It's been a good week for SkyWater Technology, Inc. (NASDAQ:SKYT) shareholders, because the company has just released its latest yearly results, and the shares gained 6.7% to US$11.05. The results don't look great, especially considering that statutory losses grew 66% toUS$1.76 per share. Revenues of US$163m did beat expectations by 2.5%, but it looks like a bit of a cold comfort. The analysts typically update their forecasts at each earnings report, and we can judge from their estimates whether their view of the company has changed or if there are any new concerns to be aware of. Readers will be glad to know we've aggregated the latest statutory forecasts to see whether the analysts have changed their mind on SkyWater Technology after the latest results.
Taking into account the latest results, the consensus forecast from SkyWater Technology's four analysts is for revenues of US$197.3m in 2022, which would reflect a sizeable 21% improvement in sales compared to the last 12 months. Losses are supposed to decline, shrinking 18% from last year to US$1.05. Before this earnings announcement, the analysts had been modelling revenues of US$190.8m and losses of US$1.05 per share in 2022.

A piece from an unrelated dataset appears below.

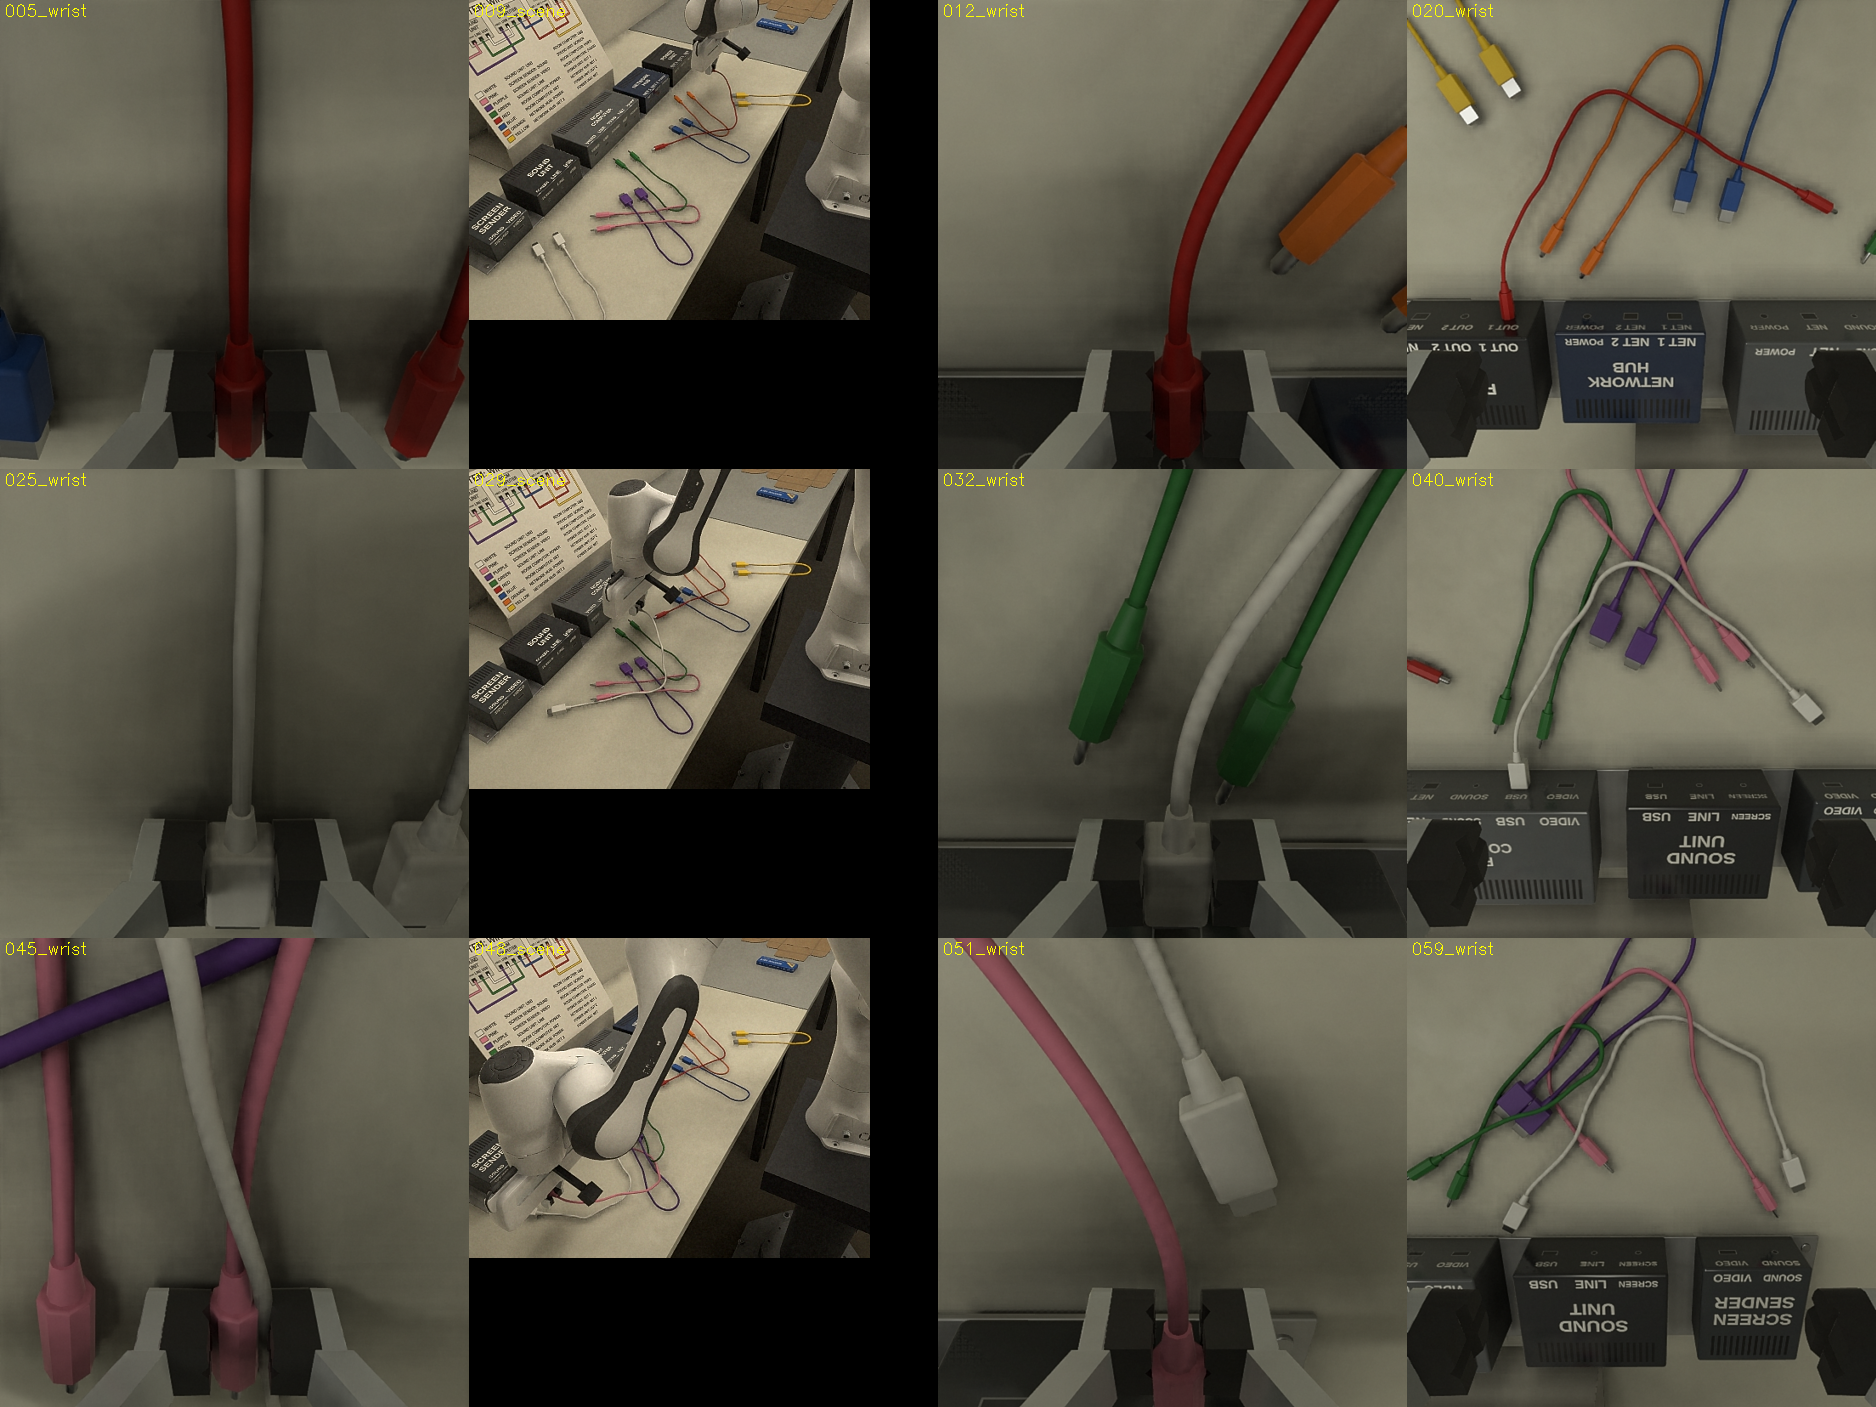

The consensus price target fell 26% to US$18.00as the analysts signal that ongoing losses are likely to weigh on the stock price. There's another way to think about price targets though, and that's to look at the range of price targets put forward by analysts, because a wide range of estimates could suggest a diverse view on possible outcomes for the business. The most optimistic SkyWater Technology analyst has a price target of US$25.00 per share, while the most pessimistic values it at US$15.00. Analysts definitely have varying views on the business, but the spread of estimates is not wide enough in our view to suggest that extreme outcomes could await SkyWater Technology shareholders.
Looking at the bigger picture now, one of the ways we can make sense of these forecasts is to see how they measure up against both past performance and industry growth estimates. The analysts are definitely expecting SkyWater Technology's growth to accelerate, with the forecast 21% annualised growth to the end of 2022 ranking favourably alongside historical growth of 8.0% per annum over the past three years. By contrast, our data suggests that other companies (with analyst coverage) in a similar industry are forecast to grow their revenue at 11% per year. Factoring in the forecast acceleration in revenue, it's pretty clear that SkyWater Technology is expected to grow much faster than its industry.
The Bottom Line
The most obvious conclusion is that the analysts made no changes to their forecasts for a loss next year. Pleasantly, they also upgraded their revenue estimates, and their forecasts suggest the business is expected to grow faster than the wider industry. Furthermore, the analysts also cut their price targets, suggesting that the latest news has led to greater pessimism about the intrinsic value of the business.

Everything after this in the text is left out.